Long after her 1942 marriage to Martin Arrouge, her unsung role for MGM insiders was that of Mrs. Thalberg - the woman who had defeated the raging Louis B. Mayer over her late husband's contract.

That determination, presented in what appeared to be a vulnerable (but, as Lambert reveals, carefully crafted) package, gives ``Norma Shearer'' the kind of texture seldom found in Hollywood biographies. Lambert cuts cleanly through the hype, while also acknowledging it. He has written a valuable book about the star system that happens, almost incidentally, to focus on one of its most successful products.

Since fame is what most actors crave, they tend to generate whatever publicity will secure it. Little of this is annotated and much of it is contradictory.
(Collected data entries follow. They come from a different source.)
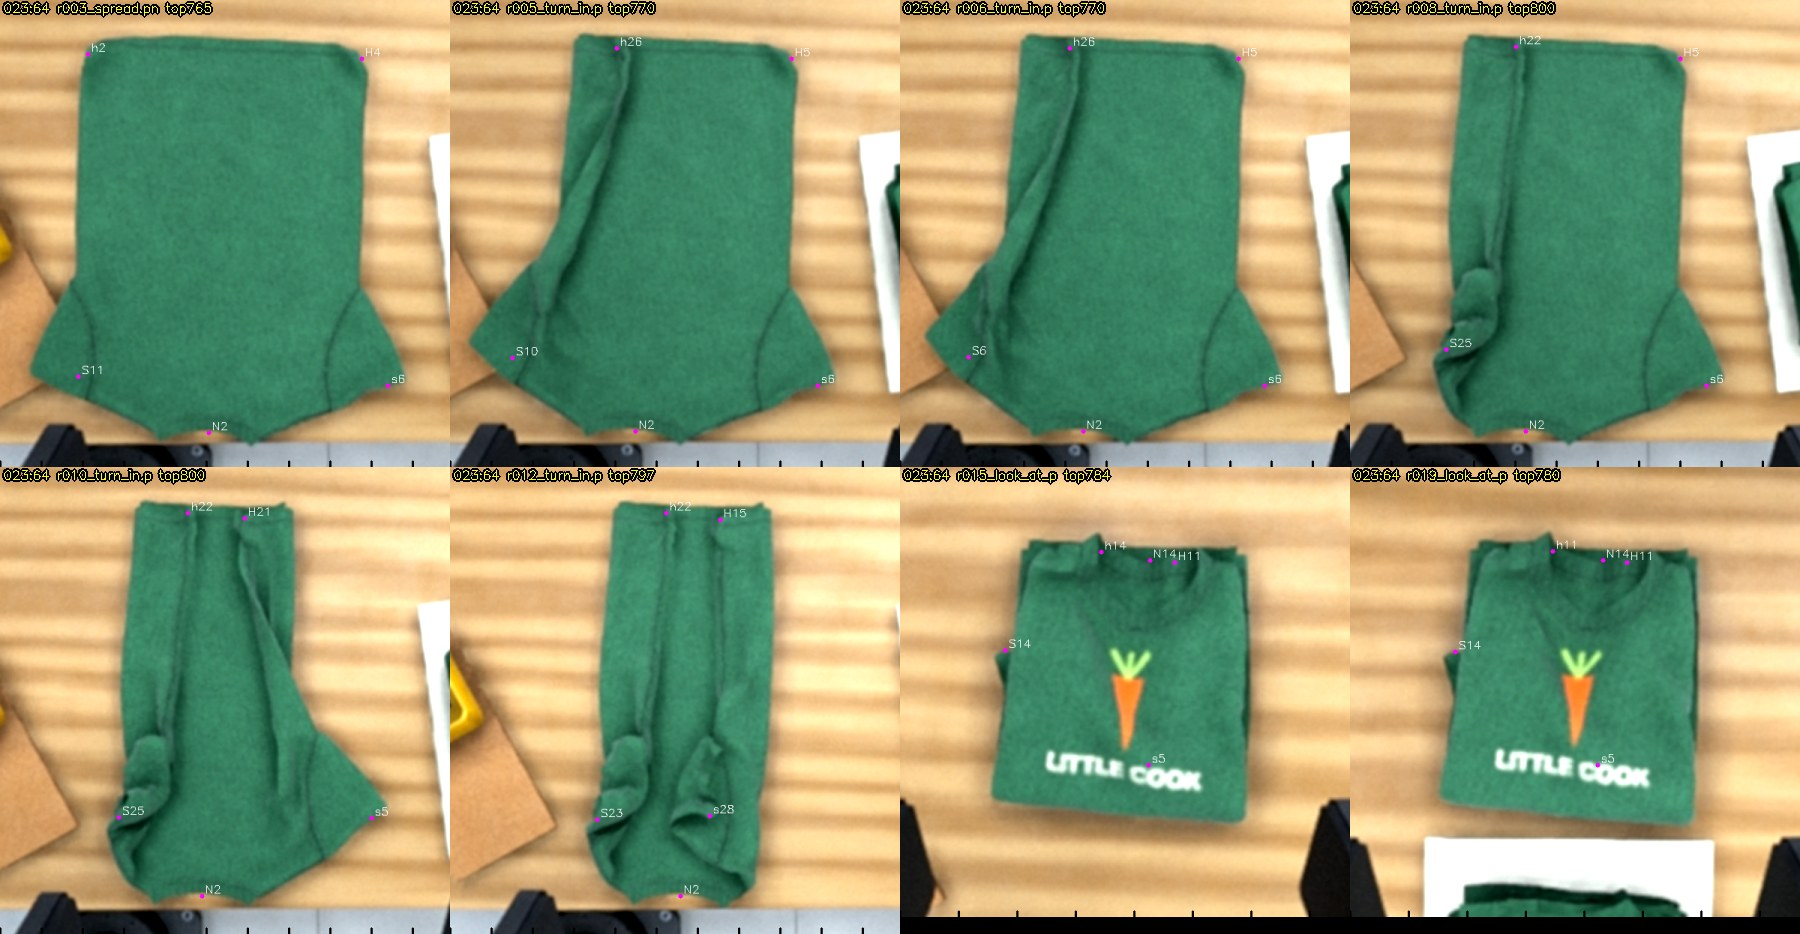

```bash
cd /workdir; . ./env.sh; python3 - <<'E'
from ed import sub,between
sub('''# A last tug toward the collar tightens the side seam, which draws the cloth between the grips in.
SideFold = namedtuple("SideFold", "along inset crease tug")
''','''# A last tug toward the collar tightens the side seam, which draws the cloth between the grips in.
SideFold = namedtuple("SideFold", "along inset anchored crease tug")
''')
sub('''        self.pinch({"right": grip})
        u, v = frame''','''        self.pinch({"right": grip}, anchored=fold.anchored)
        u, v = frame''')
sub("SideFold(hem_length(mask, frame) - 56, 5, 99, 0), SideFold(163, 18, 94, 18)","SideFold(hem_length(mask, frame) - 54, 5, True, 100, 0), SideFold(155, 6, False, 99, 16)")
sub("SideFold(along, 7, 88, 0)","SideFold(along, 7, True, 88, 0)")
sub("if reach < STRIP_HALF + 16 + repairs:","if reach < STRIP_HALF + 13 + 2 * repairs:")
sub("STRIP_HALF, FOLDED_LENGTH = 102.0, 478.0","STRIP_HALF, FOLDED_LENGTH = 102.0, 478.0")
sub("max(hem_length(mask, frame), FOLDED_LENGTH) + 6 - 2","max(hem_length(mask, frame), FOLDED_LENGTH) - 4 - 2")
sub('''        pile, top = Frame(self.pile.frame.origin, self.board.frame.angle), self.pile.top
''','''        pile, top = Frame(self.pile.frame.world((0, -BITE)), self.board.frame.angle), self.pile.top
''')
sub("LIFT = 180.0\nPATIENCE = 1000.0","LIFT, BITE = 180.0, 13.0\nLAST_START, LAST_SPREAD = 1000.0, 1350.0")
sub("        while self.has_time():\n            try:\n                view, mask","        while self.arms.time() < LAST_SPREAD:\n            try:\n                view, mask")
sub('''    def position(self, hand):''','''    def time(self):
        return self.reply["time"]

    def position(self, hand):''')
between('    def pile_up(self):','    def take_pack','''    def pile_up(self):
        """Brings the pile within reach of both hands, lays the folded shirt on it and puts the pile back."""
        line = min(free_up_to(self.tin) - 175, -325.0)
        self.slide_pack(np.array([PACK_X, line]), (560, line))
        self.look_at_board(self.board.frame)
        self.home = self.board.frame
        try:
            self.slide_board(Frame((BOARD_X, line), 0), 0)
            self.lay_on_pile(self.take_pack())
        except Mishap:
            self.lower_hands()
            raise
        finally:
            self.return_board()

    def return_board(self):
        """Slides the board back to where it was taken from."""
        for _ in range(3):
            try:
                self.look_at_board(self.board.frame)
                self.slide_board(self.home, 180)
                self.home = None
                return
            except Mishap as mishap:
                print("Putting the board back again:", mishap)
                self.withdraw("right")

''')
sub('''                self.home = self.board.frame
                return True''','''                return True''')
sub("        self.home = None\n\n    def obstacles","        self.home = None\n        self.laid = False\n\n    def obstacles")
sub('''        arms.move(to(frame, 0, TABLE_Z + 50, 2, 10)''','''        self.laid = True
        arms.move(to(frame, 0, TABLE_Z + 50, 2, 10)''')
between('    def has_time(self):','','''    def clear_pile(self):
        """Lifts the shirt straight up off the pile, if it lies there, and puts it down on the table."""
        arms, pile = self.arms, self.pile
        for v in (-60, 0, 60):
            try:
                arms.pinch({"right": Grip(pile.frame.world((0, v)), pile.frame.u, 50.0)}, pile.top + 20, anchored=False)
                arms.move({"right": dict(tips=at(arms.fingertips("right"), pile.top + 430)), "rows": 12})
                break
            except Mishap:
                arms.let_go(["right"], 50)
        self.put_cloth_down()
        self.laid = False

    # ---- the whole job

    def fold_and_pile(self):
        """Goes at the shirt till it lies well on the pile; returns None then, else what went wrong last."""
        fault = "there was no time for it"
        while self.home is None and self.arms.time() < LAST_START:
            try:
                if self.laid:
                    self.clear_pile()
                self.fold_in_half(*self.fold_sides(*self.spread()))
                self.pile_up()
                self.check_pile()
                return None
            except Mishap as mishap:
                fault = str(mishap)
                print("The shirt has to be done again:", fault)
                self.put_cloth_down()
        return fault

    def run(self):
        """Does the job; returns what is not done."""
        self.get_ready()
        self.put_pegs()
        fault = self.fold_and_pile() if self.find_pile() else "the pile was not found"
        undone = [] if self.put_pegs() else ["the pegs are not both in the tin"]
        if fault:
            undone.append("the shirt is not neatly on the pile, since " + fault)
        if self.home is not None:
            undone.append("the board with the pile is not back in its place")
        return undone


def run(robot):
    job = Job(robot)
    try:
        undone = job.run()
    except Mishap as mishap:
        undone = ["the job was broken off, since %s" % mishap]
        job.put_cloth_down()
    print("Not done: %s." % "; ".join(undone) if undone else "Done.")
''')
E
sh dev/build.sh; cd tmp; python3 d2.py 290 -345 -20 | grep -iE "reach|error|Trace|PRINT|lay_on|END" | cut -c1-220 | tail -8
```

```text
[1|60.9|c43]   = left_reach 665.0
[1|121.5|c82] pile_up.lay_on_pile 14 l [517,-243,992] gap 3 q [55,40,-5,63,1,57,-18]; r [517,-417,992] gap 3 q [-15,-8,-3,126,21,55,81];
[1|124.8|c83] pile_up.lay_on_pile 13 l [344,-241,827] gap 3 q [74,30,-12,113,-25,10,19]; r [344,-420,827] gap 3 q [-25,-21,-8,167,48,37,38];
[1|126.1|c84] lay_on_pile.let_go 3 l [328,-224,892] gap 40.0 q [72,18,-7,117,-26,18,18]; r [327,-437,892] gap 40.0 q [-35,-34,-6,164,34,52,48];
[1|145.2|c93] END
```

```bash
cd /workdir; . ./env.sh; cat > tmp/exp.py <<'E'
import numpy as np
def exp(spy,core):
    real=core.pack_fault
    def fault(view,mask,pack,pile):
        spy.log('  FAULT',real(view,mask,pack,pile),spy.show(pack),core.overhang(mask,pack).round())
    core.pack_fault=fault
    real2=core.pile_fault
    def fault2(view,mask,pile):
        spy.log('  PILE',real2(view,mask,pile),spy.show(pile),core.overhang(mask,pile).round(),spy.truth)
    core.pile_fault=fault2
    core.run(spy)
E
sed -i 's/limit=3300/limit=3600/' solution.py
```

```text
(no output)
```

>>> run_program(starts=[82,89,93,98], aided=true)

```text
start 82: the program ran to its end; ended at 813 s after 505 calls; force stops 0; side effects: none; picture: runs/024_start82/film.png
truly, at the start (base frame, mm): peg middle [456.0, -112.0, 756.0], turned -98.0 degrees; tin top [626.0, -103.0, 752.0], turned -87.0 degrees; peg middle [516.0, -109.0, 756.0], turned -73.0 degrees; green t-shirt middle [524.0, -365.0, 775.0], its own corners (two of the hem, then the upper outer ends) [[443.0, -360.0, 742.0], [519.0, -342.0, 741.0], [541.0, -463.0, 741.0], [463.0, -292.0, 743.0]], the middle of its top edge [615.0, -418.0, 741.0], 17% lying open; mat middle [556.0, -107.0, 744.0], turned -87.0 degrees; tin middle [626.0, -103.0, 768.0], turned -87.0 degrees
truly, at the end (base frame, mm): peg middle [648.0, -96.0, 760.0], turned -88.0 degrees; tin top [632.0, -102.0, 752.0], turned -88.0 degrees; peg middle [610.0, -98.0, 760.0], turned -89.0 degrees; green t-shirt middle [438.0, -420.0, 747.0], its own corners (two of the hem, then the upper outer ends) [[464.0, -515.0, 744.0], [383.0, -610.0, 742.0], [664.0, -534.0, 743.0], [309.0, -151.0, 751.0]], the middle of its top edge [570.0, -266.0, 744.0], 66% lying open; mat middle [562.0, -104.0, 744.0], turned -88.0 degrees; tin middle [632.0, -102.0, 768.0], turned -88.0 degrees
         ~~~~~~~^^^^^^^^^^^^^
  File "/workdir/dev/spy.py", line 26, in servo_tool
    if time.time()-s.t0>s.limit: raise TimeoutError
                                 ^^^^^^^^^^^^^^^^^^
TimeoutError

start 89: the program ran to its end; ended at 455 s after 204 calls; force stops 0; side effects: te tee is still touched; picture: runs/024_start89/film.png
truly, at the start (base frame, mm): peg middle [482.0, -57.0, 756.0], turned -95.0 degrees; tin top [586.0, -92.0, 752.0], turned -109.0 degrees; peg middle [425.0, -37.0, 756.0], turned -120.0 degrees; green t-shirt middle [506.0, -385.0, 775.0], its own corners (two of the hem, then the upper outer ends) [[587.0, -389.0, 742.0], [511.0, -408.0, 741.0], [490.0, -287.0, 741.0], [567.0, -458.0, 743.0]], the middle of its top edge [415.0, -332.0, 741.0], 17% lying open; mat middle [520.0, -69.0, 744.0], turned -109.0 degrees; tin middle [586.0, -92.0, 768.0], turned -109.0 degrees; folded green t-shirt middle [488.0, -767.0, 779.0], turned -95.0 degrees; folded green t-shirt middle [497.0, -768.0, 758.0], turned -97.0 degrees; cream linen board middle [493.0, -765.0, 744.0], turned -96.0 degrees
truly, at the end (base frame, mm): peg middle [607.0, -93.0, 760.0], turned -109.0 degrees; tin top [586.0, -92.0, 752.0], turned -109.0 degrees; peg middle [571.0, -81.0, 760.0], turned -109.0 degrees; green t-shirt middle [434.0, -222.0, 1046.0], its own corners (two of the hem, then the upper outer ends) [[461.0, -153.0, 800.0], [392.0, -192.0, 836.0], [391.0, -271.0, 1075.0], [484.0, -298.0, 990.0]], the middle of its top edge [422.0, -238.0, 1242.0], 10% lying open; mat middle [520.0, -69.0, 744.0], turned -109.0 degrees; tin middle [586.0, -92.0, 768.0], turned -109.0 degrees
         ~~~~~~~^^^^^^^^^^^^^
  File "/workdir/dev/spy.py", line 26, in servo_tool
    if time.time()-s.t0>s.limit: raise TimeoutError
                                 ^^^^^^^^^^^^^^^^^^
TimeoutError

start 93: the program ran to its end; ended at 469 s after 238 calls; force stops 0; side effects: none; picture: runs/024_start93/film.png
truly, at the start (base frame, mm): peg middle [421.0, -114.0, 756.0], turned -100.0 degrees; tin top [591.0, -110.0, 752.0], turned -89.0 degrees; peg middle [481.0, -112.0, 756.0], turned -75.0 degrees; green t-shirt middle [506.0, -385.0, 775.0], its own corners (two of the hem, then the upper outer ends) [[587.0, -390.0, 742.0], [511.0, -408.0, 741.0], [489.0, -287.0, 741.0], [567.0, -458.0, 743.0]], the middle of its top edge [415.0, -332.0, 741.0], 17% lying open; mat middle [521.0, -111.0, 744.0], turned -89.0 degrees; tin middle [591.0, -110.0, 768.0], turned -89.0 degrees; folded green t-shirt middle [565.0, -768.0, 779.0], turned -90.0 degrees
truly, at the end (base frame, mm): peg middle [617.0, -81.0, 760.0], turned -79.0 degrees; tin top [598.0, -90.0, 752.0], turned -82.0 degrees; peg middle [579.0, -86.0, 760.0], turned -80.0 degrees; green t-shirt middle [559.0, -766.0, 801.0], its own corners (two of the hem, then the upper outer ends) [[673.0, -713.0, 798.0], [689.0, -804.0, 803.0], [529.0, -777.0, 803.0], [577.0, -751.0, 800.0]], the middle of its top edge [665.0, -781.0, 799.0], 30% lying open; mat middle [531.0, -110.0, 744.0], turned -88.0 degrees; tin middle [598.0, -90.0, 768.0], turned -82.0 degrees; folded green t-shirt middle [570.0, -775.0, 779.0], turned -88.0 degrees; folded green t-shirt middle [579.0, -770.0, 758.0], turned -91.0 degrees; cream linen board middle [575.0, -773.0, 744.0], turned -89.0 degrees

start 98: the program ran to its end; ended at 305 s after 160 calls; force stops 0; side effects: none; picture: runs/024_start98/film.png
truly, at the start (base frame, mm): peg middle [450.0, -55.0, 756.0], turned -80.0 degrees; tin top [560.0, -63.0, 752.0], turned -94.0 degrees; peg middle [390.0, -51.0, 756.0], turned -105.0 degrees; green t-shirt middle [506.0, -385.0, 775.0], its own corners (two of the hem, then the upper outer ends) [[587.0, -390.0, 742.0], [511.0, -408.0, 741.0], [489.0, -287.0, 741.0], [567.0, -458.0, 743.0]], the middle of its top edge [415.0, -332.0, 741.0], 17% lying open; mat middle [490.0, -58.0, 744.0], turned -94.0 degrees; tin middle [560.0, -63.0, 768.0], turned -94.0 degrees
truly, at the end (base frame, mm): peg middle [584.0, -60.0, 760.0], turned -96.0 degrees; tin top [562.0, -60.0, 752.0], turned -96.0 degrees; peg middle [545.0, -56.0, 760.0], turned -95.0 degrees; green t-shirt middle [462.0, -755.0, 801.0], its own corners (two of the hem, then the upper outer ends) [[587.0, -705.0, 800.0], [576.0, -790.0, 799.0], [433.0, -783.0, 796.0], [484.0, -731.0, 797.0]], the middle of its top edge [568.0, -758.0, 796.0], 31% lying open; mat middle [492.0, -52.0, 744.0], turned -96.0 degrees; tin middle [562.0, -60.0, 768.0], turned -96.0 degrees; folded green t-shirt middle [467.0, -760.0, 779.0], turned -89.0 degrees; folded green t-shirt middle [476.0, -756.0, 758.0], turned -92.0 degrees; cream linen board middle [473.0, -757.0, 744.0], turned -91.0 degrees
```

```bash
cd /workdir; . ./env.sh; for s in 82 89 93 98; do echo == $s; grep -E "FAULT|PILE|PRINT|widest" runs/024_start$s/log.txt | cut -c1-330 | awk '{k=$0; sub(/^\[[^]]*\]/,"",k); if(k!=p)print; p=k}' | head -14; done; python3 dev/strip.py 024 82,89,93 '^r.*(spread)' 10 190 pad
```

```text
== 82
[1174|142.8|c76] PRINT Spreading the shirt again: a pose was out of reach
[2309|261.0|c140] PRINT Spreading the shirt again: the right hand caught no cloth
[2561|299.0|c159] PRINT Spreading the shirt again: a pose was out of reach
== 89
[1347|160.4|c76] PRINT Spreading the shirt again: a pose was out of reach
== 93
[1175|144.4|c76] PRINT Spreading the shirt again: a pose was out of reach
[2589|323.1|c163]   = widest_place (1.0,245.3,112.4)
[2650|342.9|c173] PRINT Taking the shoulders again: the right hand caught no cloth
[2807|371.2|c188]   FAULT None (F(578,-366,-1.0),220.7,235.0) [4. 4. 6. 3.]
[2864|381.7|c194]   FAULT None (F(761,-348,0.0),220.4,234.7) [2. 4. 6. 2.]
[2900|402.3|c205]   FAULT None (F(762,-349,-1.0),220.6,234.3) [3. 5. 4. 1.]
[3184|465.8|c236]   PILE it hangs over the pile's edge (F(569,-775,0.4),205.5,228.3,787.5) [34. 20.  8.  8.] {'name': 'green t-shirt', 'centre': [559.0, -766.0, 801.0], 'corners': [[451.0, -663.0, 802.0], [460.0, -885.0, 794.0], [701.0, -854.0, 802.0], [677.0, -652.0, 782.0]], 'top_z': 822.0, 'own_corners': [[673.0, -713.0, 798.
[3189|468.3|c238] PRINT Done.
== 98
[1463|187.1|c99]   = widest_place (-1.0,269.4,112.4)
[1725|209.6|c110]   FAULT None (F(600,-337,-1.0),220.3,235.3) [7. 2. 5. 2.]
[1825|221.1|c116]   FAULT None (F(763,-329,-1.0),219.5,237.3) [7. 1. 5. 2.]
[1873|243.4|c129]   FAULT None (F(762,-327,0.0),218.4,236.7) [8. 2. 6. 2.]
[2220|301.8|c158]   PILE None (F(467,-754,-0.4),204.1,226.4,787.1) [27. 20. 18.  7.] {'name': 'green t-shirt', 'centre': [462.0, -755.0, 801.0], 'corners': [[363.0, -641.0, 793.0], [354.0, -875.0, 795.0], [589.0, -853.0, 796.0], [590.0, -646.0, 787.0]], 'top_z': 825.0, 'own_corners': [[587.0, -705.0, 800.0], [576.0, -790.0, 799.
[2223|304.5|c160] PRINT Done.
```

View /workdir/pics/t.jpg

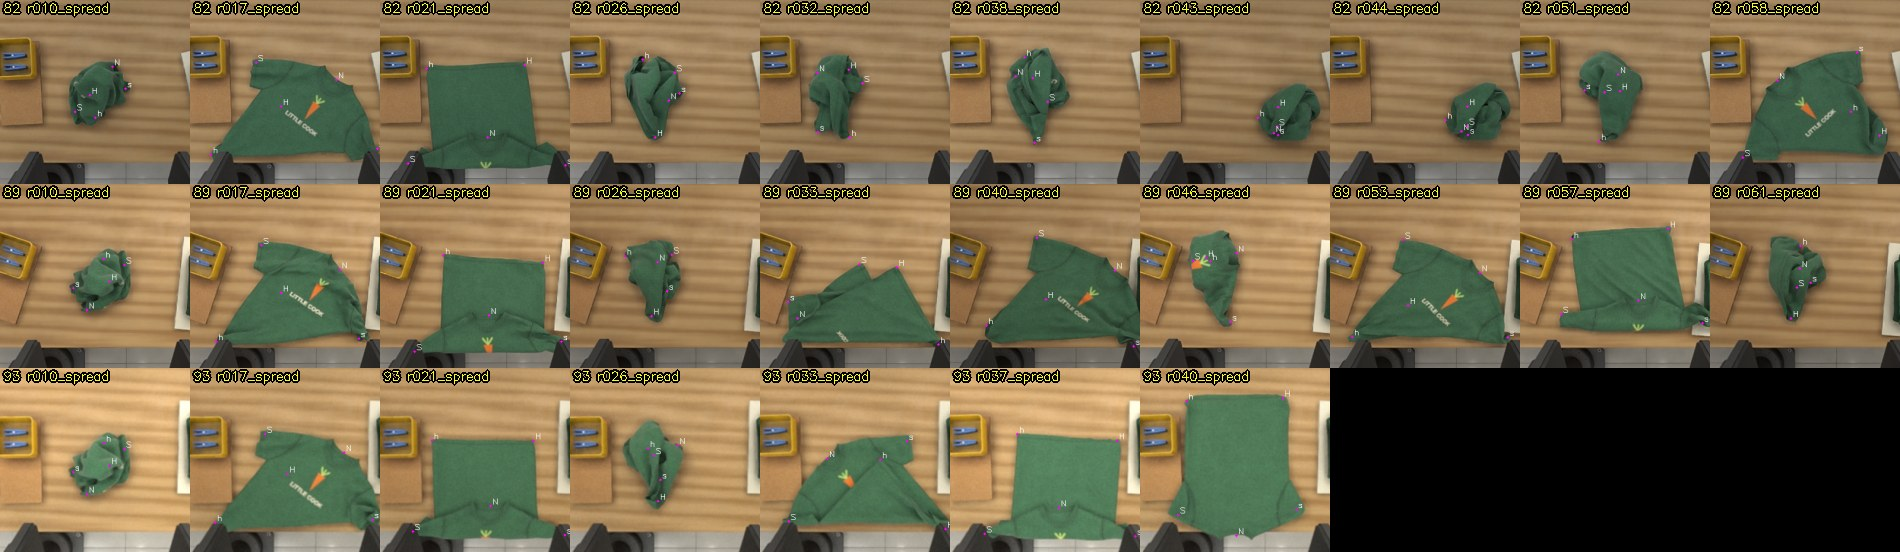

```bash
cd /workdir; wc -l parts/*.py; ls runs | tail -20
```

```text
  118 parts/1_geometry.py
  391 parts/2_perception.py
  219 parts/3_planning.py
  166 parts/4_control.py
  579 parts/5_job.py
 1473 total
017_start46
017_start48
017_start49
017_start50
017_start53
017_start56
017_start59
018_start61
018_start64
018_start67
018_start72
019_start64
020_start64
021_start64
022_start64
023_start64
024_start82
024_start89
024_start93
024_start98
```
Movie biographers must overcome data as simple as false birth dates or as malicious as false credits. They are thrown off by arranged romantic affairs, wishful salary figures, wasted projects, and blithe statements uttered to some slavish writer sweating a deadline, and, of course, the hiring of press agents to slip lies into the newspapers.

Meanwhile, nobody wants to read about, say, the obscure sound recordist who may nevertheless have witnessed 50 years of real studio history.

More than traditional biography, the responsibility of Hollywood biography has been ceded to star-struck fans or dutiful reporters, but rarely scholars. That may be grand testimony to the allure of the movies, but history - unlike film - is not made of light and shadow.